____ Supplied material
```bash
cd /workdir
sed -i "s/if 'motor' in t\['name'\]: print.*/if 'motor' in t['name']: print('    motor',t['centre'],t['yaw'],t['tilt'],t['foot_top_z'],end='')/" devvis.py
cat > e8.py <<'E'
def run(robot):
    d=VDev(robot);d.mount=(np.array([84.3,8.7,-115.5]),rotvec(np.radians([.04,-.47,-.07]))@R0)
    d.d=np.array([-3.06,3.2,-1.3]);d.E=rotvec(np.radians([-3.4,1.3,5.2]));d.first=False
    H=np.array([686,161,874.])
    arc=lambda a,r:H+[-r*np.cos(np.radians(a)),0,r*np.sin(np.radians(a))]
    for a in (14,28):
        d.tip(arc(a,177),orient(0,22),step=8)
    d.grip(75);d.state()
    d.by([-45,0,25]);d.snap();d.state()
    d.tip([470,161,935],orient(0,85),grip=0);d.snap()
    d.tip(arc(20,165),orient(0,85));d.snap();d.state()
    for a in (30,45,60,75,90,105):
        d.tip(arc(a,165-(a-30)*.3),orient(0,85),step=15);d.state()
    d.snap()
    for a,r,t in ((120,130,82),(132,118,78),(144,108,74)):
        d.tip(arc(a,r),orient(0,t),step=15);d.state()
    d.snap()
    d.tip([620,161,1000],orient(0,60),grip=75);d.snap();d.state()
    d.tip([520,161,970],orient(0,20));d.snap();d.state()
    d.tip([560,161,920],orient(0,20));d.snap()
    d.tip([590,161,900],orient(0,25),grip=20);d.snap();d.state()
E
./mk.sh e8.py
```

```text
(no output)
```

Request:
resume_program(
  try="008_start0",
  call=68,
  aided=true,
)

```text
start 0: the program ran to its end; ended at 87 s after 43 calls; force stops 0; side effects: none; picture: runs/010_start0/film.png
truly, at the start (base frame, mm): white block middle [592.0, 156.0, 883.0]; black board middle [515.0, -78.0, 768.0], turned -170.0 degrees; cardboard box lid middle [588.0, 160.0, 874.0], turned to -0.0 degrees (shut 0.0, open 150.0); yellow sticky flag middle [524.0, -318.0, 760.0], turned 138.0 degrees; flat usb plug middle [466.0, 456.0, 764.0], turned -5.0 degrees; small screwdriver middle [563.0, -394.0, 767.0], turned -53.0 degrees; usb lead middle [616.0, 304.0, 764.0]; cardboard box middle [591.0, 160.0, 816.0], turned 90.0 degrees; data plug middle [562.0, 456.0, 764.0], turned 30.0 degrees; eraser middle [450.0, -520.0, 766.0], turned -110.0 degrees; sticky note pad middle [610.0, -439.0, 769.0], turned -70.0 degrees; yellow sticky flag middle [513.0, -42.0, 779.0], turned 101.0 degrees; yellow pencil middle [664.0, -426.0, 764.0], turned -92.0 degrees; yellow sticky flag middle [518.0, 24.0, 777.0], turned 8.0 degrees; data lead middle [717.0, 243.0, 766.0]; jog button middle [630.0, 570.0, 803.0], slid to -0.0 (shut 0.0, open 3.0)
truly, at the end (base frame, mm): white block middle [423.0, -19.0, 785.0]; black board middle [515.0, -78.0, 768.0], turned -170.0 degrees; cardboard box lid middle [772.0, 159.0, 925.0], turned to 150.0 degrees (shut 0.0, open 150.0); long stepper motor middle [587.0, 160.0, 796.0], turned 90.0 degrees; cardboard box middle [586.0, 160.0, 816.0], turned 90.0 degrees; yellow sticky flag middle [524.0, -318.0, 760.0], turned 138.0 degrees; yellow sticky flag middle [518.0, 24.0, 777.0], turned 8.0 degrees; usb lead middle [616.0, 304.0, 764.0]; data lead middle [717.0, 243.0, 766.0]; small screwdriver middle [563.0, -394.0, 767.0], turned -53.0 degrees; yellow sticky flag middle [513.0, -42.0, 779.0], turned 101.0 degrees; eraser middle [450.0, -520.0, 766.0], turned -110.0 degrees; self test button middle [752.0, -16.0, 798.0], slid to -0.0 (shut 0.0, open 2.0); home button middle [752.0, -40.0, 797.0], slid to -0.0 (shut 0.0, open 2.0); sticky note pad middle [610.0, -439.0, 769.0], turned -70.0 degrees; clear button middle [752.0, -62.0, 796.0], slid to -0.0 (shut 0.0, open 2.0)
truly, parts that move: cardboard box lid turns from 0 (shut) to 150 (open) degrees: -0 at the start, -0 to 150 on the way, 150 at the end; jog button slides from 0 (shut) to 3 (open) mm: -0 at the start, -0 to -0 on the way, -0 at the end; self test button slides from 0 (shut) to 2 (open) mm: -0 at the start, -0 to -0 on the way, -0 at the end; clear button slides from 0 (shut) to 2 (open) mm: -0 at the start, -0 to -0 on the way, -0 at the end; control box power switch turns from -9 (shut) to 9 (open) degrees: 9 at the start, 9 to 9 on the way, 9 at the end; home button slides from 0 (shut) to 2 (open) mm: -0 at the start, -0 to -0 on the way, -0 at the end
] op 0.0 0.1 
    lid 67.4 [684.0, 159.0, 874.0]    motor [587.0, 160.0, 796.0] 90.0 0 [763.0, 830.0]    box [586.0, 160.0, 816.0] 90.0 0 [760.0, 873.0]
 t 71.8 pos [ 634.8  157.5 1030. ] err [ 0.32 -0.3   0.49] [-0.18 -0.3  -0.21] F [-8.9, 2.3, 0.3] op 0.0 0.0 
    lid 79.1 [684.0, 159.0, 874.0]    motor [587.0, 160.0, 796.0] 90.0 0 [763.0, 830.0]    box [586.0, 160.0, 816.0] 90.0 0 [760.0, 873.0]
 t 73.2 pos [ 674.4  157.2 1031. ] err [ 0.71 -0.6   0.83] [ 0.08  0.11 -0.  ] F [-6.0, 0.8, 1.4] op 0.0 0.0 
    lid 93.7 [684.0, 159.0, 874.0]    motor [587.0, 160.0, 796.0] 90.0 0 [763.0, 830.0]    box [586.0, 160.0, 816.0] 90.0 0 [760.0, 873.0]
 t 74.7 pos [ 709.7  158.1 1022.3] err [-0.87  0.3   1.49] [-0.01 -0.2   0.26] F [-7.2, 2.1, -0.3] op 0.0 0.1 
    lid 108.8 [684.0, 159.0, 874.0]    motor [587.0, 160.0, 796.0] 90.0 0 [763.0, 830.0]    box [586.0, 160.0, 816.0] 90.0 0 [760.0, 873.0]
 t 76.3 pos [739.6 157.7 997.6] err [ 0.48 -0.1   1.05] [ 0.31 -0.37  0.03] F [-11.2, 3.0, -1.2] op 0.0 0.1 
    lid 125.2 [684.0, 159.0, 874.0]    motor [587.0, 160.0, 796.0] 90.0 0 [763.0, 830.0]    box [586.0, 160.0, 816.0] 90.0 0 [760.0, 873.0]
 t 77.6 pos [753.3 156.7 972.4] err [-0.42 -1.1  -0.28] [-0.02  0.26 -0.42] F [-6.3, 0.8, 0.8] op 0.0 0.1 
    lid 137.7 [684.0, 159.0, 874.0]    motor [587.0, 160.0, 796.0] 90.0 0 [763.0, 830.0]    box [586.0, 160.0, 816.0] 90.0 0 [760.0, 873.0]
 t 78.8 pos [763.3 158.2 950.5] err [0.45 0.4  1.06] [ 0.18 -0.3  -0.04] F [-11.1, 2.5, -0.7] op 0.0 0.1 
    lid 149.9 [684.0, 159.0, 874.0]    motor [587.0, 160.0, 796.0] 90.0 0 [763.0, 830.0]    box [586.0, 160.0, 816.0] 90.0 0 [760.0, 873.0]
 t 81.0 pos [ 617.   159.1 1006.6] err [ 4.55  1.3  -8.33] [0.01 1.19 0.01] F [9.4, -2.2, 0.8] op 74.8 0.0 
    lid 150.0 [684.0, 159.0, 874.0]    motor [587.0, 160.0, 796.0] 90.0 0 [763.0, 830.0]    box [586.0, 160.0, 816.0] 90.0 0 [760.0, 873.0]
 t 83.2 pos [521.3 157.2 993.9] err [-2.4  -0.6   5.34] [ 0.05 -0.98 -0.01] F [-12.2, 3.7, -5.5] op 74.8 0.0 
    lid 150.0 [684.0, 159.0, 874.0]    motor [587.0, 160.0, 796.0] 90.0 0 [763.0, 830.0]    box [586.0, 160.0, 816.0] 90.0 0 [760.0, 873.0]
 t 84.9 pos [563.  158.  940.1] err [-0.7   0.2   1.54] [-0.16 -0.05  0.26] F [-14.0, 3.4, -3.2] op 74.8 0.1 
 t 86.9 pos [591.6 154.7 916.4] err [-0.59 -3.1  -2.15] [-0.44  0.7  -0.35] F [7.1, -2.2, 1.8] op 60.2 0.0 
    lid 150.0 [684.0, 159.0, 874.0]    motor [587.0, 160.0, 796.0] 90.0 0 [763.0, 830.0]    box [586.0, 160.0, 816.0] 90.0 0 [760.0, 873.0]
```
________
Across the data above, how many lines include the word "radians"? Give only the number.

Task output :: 3